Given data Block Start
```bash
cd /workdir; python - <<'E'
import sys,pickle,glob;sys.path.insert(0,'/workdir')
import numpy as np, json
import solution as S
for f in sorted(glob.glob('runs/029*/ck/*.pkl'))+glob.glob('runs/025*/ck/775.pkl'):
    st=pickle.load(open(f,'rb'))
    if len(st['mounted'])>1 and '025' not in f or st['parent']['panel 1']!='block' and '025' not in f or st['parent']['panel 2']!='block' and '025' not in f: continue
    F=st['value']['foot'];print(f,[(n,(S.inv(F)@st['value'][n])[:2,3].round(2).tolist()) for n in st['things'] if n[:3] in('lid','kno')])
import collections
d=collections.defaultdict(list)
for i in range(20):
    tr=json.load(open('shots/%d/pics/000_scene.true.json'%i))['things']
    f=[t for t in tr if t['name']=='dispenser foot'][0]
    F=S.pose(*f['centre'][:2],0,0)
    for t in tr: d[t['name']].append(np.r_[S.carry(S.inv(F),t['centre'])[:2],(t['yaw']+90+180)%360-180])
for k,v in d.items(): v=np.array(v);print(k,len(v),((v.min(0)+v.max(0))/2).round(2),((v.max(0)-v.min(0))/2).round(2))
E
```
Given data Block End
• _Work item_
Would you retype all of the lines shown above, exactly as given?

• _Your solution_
```bash
cd /workdir; python - <<'E'
import sys,pickle,glob;sys.path.insert(0,'/workdir')
import numpy as np, json
import solution as S
for f in sorted(glob.glob('runs/029*/ck/*.pkl'))+glob.glob('runs/025*/ck/775.pkl'):
    st=pickle.load(open(f,'rb'))
    if len(st['mounted'])>1 and '025' not in f or st['parent']['panel 1']!='block' and '025' not in f or st['parent']['panel 2']!='block' and '025' not in f: continue
    F=st['value']['foot'];print(f,[(n,(S.inv(F)@st['value'][n])[:2,3].round(2).tolist()) for n in st['things'] if n[:3] in('lid','kno')])
import collections
d=collections.defaultdict(list)
for i in range(20):
    tr=json.load(open('shots/%d/pics/000_scene.true.json'%i))['things']
    f=[t for t in tr if t['name']=='dispenser foot'][0]
    F=S.pose(*f['centre'][:2],0,0)
    for t in tr: d[t['name']].append(np.r_[S.carry(S.inv(F),t['centre'])[:2],(t['yaw']+90+180)%360-180])
for k,v in d.items(): v=np.array(v);print(k,len(v),((v.min(0)+v.max(0))/2).round(2),((v.max(0)-v.min(0))/2).round(2))
E
```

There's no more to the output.